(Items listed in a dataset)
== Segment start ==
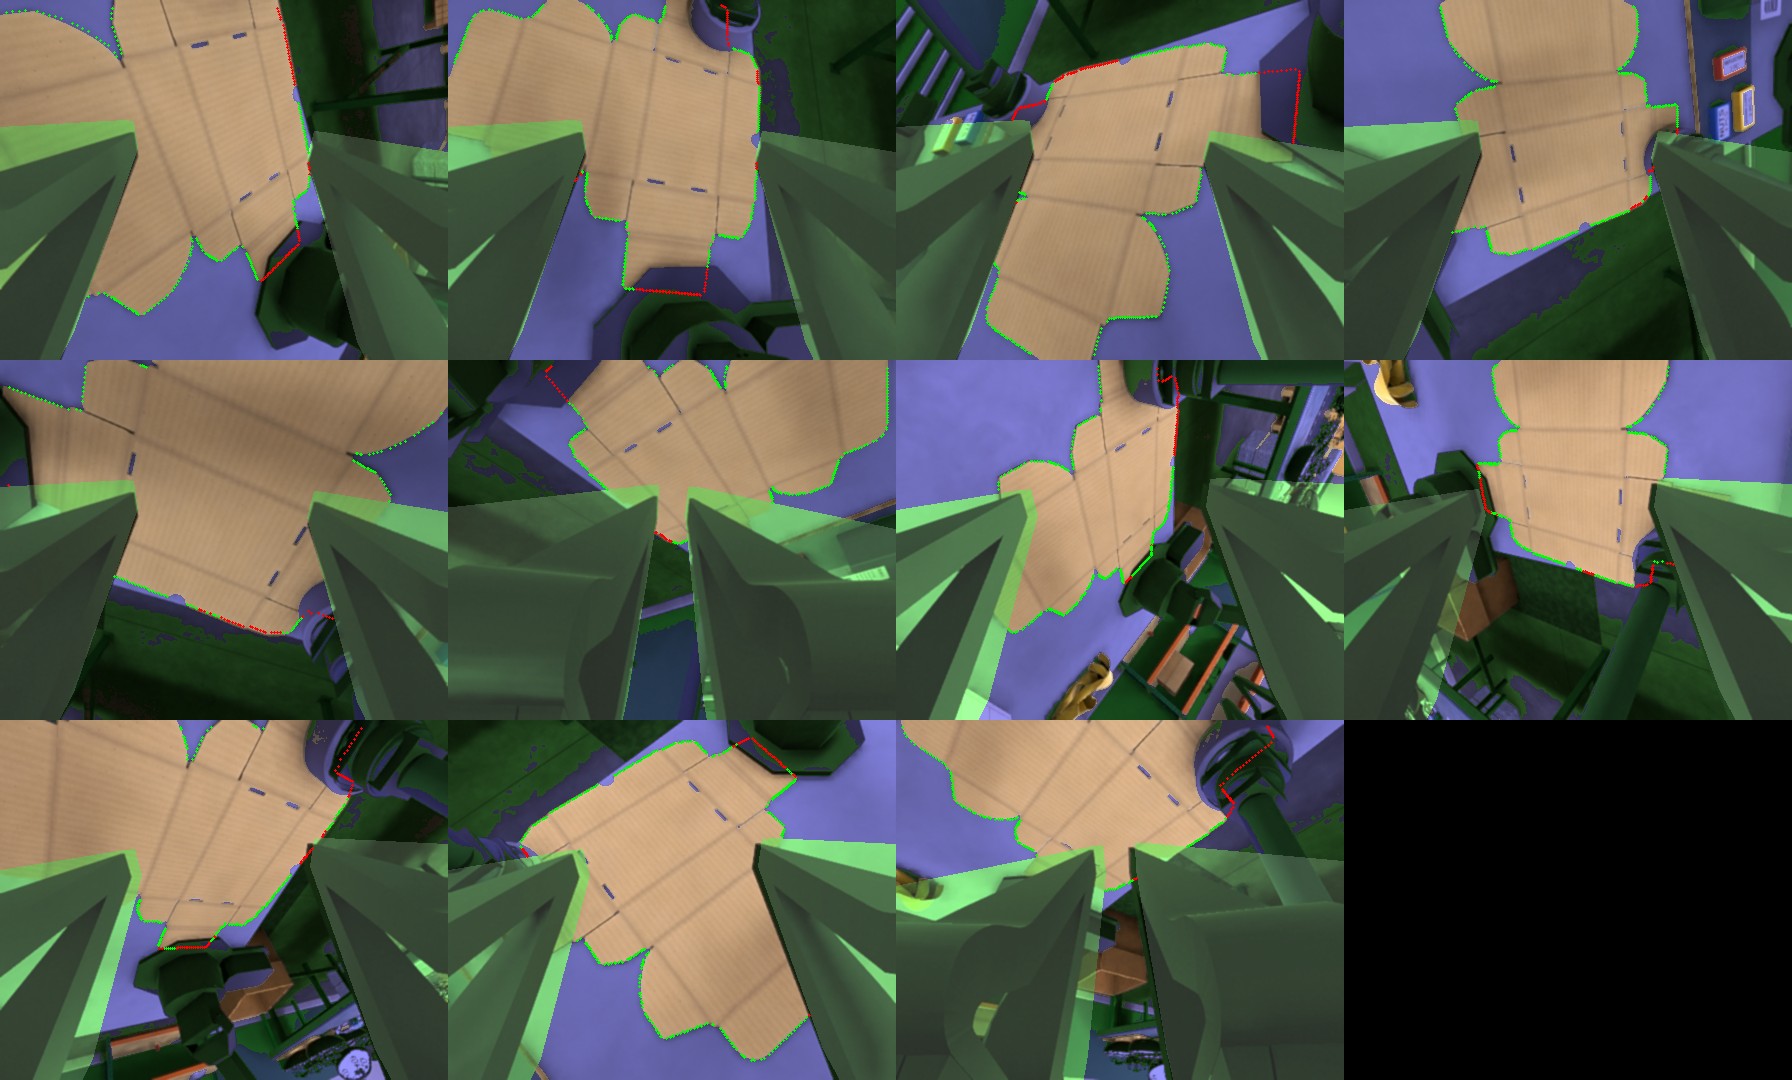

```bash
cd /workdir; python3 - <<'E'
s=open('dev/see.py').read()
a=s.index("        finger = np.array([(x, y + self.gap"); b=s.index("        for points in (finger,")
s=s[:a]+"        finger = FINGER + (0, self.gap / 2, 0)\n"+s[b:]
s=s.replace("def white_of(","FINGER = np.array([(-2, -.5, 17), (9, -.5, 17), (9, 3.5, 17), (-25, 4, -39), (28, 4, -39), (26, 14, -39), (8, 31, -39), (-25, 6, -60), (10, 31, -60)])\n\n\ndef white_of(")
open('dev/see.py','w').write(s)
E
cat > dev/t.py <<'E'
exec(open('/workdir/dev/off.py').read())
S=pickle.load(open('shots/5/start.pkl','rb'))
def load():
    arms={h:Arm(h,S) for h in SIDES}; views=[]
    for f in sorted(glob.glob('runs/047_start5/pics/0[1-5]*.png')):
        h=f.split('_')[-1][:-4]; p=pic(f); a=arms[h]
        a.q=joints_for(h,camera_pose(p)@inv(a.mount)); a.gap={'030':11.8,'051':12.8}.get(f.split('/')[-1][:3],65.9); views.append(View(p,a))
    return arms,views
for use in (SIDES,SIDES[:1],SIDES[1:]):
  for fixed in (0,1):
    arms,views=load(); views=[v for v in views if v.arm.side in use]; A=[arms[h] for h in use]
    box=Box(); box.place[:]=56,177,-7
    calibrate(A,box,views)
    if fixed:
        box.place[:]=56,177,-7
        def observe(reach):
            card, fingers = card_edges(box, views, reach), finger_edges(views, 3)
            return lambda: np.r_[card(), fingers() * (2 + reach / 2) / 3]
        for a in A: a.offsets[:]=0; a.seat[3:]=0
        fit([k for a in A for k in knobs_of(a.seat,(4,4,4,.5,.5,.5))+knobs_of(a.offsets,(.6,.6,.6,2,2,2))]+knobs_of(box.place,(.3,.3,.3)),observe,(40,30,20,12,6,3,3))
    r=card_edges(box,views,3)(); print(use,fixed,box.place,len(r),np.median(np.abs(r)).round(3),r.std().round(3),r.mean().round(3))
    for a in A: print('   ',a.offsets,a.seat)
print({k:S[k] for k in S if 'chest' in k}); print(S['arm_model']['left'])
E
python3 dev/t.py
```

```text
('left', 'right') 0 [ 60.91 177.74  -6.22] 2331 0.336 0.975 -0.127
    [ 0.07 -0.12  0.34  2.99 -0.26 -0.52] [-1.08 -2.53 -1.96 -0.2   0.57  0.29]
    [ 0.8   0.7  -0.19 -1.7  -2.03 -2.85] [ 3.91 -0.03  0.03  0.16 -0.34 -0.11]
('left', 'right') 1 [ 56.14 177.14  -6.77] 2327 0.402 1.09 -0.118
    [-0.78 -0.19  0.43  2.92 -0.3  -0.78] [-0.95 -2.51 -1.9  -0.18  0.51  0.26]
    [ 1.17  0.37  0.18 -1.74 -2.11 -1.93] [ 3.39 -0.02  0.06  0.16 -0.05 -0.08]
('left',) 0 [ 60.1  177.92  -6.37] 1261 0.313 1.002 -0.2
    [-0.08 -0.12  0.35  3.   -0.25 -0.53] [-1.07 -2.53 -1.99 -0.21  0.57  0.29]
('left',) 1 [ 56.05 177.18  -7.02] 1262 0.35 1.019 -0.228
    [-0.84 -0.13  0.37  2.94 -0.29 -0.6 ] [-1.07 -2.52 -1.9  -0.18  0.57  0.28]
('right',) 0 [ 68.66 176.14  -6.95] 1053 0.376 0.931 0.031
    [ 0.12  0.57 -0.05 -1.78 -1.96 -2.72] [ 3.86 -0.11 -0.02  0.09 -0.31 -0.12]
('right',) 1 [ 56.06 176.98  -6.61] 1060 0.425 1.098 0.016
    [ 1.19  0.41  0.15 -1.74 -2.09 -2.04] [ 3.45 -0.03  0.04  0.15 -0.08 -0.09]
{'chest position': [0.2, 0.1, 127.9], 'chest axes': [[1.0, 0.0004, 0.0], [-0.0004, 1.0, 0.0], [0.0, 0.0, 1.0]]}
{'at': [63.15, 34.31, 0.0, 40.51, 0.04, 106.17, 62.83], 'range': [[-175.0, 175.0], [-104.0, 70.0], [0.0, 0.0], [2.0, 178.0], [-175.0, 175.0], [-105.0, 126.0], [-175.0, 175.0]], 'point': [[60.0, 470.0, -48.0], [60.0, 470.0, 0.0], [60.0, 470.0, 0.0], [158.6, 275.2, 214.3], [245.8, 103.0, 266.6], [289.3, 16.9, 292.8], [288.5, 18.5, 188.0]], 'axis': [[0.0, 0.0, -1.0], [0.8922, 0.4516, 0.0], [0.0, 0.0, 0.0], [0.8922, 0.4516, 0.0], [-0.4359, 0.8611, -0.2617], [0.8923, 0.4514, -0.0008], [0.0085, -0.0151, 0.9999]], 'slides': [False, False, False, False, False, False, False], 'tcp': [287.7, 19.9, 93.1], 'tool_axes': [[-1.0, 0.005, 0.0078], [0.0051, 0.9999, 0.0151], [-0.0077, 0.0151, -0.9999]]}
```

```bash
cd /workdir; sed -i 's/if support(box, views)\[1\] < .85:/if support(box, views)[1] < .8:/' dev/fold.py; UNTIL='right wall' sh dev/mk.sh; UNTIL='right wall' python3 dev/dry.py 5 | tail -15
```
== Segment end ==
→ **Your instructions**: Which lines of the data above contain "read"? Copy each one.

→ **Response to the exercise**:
s=open('dev/see.py').read()
exec(open('/workdir/dev/off.py').read())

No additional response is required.